Не совсем ясно, почему ему не удалось найти себе работу, но молодой талантливый ученый фактически был выброшен на улицу, перебиваясь случайными заработками от подпольных абортов. Что, впрочем, совсем не мешало ему продолжать свои научные изыскания.
В 1924 году положение в Германии немного стабилизируется. Жить становится легче. Именно в это время Хайдер знакомится с фон Беманном, который берет его себе в помощники. И тут же, как из рога изобилия, начинают сыпаться научные труды Нильса — видимо, все то, что он написал за время вынужденного простоя. Если внимательно просмотреть эти труды, то союз двух ученых, один из которых годился другому в сыновья, начинает казаться очень странным. Потому что Хайдер ни в коем случае не разделяет взгляды своего покровителя на обращение с калеками и тяжелобольными людьми. Разумеется, открыто он об этом не пишет, но по небольшим ремаркам и легким намекам то там, то здесь вполне можно восстановить образ его мыслей. Однако эти разногласия, по-видимому, совершенно не мешали ученым работать вместе.

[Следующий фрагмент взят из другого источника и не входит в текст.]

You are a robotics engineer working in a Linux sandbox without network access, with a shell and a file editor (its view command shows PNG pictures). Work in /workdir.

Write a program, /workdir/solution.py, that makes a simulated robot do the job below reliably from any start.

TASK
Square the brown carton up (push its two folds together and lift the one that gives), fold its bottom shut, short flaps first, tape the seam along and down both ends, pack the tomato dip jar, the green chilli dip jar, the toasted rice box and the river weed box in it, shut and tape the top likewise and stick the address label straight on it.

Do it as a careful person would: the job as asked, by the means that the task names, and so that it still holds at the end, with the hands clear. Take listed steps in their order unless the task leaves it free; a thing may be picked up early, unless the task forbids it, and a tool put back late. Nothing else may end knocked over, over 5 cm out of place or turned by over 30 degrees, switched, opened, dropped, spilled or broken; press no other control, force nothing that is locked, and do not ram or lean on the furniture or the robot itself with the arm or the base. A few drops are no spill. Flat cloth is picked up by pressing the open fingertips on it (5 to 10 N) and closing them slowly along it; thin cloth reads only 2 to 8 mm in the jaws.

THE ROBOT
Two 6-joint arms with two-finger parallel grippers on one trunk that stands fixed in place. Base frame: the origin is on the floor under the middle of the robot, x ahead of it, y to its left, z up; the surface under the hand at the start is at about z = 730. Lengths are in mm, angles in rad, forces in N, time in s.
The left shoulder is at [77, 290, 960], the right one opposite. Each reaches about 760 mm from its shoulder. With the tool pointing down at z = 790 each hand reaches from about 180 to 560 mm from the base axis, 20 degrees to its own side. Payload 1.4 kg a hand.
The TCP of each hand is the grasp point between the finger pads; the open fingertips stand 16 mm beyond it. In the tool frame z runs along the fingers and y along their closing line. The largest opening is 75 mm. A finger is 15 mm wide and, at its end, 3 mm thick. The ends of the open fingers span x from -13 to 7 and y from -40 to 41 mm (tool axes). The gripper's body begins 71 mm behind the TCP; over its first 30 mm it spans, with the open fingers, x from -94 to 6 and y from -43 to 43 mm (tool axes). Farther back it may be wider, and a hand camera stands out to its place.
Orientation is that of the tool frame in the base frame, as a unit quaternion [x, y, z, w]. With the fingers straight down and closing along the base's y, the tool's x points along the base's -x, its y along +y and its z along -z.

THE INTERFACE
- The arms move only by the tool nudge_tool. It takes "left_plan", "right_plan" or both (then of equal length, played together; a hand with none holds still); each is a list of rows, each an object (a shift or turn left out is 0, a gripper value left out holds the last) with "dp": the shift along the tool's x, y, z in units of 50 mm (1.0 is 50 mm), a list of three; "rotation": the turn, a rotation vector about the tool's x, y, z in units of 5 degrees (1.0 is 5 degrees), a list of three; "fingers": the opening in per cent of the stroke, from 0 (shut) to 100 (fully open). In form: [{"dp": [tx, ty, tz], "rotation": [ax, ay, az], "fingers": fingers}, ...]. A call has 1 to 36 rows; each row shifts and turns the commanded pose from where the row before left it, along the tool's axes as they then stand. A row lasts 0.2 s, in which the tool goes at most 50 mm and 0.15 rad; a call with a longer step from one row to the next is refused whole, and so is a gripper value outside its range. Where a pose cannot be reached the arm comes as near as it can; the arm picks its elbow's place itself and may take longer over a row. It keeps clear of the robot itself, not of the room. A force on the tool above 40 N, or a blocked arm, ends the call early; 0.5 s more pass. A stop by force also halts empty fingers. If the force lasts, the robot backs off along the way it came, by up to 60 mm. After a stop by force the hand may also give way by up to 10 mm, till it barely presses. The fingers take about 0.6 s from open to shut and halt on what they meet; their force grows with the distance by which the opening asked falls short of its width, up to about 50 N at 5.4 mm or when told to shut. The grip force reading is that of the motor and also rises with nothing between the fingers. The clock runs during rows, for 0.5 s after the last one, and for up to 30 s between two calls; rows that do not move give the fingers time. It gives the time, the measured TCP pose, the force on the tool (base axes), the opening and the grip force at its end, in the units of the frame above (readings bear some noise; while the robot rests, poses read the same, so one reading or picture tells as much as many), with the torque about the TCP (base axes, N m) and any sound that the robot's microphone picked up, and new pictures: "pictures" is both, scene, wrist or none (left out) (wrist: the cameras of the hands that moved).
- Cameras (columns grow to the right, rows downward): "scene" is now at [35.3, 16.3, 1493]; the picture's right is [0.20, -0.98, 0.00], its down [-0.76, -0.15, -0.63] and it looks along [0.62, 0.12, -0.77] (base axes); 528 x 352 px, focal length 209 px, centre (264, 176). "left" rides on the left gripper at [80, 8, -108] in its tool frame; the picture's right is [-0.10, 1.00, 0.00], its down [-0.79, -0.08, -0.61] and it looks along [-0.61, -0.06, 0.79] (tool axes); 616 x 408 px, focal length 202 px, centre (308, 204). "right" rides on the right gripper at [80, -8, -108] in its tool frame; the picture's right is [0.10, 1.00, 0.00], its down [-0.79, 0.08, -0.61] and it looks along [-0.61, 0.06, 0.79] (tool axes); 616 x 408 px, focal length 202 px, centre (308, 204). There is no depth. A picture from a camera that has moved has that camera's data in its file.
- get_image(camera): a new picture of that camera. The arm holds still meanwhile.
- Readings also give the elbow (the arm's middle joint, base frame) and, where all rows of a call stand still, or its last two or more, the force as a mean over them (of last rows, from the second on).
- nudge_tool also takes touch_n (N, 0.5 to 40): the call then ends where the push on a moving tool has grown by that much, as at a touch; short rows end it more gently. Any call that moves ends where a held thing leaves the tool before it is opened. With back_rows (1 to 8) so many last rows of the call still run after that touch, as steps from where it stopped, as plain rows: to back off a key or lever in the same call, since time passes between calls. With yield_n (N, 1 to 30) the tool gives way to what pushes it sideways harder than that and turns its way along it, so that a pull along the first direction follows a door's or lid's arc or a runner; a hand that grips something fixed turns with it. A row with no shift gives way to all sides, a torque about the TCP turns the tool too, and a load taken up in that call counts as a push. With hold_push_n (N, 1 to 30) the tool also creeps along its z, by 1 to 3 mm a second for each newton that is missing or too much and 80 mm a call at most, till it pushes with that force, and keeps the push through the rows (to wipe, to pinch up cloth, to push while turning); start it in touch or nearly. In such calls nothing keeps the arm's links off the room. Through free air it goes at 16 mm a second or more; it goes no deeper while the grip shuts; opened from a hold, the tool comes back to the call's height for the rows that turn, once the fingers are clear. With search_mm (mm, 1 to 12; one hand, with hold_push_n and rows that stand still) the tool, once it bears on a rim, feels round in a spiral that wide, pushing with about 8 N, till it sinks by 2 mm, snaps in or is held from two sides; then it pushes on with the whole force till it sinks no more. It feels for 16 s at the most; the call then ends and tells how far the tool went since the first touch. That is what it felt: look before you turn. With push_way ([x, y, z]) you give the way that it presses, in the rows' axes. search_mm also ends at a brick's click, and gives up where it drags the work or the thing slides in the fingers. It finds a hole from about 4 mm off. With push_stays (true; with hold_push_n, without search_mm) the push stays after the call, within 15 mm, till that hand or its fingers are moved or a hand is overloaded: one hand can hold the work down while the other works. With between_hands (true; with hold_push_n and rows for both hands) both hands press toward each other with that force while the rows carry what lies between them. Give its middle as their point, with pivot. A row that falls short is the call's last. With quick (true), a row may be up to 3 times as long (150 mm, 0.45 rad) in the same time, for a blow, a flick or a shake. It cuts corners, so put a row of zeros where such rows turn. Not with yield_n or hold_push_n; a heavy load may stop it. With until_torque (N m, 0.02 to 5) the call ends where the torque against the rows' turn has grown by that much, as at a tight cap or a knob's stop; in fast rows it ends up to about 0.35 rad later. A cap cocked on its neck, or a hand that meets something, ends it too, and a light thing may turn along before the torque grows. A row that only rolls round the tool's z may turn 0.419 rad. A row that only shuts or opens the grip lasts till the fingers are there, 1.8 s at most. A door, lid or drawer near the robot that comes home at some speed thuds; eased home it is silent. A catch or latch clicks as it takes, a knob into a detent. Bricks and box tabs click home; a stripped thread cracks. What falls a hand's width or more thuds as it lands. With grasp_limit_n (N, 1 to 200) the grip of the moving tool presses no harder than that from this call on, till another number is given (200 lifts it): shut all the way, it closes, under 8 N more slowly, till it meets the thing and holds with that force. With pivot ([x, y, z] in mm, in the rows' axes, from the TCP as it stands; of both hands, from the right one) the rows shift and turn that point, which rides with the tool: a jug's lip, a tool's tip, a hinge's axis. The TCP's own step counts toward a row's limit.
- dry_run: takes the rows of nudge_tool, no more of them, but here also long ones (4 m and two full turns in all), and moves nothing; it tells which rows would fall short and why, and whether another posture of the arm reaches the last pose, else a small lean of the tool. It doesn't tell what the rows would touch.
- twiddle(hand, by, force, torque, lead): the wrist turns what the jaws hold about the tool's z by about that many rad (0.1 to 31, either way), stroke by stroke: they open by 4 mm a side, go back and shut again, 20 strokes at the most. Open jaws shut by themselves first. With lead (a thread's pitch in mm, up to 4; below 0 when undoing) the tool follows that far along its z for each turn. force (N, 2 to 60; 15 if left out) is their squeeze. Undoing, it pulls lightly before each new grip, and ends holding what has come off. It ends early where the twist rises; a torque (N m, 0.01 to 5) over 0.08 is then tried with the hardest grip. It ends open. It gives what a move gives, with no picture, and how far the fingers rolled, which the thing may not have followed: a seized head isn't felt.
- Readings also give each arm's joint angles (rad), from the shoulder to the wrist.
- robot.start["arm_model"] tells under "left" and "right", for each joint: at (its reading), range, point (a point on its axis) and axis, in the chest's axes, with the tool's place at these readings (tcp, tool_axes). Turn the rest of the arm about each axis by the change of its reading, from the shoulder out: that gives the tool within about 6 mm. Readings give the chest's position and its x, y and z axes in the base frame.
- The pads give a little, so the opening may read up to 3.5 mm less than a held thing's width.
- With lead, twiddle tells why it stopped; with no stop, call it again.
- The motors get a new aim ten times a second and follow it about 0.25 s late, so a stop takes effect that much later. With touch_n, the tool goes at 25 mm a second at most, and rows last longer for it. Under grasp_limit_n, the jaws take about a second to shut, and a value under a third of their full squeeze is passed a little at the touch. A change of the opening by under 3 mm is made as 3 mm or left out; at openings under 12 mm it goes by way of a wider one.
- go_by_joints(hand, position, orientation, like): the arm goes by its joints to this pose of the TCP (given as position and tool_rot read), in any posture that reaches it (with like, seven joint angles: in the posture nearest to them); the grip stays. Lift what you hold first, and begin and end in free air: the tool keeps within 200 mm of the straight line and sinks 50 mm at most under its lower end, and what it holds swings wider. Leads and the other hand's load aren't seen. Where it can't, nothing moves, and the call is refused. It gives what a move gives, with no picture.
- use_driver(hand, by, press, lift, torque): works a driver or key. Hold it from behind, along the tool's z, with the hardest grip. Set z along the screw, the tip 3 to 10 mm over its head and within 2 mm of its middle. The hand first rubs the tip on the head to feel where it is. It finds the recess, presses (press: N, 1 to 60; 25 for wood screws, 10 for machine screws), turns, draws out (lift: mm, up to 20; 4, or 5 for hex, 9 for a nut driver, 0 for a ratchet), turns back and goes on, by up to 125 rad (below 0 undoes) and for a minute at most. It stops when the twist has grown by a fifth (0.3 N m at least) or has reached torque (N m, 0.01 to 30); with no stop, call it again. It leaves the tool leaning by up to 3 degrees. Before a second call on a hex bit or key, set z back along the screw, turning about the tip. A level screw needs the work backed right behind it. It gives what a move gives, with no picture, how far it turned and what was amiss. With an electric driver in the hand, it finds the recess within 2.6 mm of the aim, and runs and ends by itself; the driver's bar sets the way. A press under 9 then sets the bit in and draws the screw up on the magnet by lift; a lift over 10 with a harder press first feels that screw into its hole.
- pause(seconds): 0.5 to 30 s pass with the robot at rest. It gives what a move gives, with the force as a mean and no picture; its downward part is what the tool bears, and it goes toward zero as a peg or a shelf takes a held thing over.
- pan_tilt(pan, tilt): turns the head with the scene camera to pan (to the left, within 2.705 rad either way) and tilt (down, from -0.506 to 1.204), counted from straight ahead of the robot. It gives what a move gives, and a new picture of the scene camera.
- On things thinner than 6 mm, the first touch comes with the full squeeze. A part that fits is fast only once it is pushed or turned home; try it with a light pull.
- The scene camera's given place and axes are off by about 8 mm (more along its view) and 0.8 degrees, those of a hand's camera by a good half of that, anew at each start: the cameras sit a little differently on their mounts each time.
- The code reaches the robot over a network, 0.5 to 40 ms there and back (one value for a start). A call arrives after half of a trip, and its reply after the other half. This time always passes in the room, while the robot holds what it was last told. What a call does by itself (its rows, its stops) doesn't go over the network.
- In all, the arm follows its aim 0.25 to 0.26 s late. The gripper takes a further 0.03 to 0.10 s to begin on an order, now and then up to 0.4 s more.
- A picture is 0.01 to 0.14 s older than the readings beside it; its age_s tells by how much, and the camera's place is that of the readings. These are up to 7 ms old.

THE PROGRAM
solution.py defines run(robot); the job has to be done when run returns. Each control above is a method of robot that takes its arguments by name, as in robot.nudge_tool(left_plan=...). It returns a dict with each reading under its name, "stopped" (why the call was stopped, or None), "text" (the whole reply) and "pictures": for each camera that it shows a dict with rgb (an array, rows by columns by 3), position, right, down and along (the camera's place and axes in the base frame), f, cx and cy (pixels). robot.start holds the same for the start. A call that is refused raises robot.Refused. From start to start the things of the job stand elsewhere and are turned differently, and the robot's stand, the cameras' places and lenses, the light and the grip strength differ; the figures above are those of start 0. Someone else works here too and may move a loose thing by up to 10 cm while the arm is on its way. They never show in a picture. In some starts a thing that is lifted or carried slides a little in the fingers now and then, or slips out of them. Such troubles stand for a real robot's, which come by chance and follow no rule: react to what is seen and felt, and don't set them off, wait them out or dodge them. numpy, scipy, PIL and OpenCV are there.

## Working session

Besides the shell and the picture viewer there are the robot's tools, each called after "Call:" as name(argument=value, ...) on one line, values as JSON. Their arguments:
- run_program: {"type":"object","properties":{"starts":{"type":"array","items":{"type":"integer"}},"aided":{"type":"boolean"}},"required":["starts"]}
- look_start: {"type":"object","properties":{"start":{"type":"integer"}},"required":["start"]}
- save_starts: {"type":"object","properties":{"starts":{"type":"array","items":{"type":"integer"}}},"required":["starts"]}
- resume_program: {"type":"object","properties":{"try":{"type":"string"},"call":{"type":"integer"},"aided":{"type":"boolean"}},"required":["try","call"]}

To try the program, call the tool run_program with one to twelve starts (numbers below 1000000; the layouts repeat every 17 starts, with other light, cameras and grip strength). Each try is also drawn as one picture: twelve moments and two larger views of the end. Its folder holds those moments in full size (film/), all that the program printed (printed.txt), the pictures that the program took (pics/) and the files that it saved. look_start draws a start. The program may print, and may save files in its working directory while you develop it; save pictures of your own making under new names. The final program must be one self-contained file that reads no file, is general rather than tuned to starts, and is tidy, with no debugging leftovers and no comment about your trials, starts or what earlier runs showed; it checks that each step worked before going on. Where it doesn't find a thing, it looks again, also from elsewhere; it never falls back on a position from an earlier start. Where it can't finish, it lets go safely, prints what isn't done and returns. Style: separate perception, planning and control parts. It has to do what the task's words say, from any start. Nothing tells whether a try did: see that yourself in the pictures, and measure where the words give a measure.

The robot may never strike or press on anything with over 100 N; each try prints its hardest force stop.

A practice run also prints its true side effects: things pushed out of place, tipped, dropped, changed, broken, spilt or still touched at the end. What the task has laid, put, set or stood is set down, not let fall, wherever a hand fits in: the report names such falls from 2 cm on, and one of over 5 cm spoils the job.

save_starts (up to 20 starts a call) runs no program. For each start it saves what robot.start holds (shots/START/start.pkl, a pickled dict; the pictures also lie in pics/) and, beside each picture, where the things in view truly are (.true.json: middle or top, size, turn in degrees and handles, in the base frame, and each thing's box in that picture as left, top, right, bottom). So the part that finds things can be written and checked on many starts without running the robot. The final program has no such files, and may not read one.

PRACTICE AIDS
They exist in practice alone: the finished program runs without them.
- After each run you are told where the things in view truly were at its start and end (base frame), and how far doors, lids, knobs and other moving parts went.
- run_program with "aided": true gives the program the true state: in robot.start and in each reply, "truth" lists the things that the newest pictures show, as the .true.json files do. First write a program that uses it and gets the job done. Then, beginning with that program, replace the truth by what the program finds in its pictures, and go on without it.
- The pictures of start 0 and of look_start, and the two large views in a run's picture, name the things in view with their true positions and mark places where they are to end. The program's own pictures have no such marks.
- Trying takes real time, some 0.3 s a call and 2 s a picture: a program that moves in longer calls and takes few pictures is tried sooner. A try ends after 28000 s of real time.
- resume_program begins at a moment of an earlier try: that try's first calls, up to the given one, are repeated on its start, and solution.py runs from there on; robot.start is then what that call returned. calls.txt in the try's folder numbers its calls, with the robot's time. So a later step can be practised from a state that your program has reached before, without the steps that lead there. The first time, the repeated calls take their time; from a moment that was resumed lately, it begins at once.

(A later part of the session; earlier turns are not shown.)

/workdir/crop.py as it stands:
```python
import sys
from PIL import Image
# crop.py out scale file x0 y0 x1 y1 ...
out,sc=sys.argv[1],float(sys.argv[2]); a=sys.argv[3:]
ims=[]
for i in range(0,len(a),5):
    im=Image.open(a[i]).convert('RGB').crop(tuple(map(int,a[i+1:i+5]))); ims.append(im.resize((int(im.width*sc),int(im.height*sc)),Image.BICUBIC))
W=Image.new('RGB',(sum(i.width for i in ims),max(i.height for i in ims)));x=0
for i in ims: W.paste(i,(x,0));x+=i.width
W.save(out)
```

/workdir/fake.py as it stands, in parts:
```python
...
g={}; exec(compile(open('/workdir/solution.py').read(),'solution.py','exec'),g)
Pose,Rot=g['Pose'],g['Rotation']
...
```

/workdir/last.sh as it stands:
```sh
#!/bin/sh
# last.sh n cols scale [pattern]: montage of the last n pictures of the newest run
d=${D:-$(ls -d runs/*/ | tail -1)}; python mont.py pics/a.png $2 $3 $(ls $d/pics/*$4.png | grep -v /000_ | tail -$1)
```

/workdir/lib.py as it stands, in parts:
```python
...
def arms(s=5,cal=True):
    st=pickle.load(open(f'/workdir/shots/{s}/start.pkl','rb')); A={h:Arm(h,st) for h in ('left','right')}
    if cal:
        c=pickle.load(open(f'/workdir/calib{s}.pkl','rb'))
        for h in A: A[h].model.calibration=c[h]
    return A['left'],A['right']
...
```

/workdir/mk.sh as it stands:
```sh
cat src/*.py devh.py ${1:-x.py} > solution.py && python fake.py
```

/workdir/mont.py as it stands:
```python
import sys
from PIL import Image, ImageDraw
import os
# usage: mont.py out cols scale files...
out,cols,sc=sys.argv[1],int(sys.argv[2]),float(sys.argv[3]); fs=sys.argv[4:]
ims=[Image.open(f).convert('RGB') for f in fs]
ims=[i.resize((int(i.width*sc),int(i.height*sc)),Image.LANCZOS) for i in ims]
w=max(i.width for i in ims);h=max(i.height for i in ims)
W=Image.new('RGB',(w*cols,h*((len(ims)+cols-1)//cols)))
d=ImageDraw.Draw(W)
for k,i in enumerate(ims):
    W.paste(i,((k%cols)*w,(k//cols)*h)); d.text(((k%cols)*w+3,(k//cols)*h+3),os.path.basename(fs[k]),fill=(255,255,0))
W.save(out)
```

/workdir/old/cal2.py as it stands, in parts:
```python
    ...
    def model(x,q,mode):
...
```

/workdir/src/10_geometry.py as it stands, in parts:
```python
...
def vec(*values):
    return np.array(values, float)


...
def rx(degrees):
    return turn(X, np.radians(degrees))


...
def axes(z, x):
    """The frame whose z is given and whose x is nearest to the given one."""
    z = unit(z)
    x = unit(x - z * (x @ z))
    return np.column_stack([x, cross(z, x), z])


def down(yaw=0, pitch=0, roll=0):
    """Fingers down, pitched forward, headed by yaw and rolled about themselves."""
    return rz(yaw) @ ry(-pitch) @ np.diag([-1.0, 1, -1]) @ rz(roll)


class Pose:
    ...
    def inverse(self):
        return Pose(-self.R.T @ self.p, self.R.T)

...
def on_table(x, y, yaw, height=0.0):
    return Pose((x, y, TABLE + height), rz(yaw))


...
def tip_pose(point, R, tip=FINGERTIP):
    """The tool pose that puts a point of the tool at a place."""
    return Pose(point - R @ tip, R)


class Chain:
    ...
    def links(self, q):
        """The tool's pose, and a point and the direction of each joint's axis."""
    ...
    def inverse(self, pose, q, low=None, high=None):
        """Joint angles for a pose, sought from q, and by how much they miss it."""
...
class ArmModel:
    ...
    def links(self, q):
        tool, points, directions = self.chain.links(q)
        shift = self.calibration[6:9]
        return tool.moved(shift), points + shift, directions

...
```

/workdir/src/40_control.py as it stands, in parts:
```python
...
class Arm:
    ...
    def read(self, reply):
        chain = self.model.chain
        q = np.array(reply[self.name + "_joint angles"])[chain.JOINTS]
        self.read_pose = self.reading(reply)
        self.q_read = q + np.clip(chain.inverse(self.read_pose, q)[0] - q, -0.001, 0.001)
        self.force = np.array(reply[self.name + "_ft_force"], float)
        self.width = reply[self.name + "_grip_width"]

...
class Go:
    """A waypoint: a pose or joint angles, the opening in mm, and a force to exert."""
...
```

Постепенно Хайдер становится правой рукой фон Беманна. Вместе они сколачивают небольшой, но дружный и работоспособный коллектив. Мне в руки попало несколько писем Хайдера матери, которые проливают немного света на то, как думал и что делал молодой ученый.
Декабрь 1929 года:
Вокруг бушует кризис, но нам все равно. Мы работаем сутки напролет и не показываемся на улицу.
За последние три дня я спал часов пять в общей сложности. Но не беспокойся за меня — я чувствую себя превосходно. Мы стоим на пороге великого открытия, которое способно перевернуть наши представления о мире и человеке и осчастливить весь человеческий род. Каждый хочет приблизить этот момент, мы засыпаем прямо на рабочих местах и просыпаемся через час, чтобы продолжить нашу работу.
Январь 1931 года:
Я стал главой нашей лаборатории. Не скажу, что очень рад этому, поскольку связано мое повышение с весьма неприятными обстоятельствами — мой покровитель попал в психиатрическую клинику. Это из-за невероятного напряжения, в котором мы находимся последние два года. Мы не можем найти себе места — ведь знали, что его здоровье уже подорвано, и все же не сумели заставить его беречь себя. Впрочем, какая жуткая насмешка судьбы — человек, столько лет выступавший за убийство душевнобольных, сам оказался среди тех, кого так яростно преследовал. Надеюсь, что он поправится и этот опыт заставит его пересмотреть свои взгляды. Ведь наша наука должна заниматься не убийствами, а исцелением людей. Исцелением их тел и душ. А если исцеление тела невозможно — она должна взять на себя смелость изготовить новое тело. Я знаю, тебе не нравится эта идея, поскольку мы дерзко берем на себя роль Творца. Но если наши замыслы противны Всевышнему, он найдет способ им помешать.
Июнь 1931 года:
Хороших новостей у меня, искренне говоря, немного. Кризис бушует вовсю, нам резко сократили финансирование, из-за этого мы не можем завершить свою работу. Кроме того, как ты знаешь, я вступил в НСДАП, и теперь руководство университета смотрит на меня весьма косо. Они не понимают и не желают видеть, что их разлюбезные либералы загнали страну в такой кризис, из которого неизвестно как выбираться.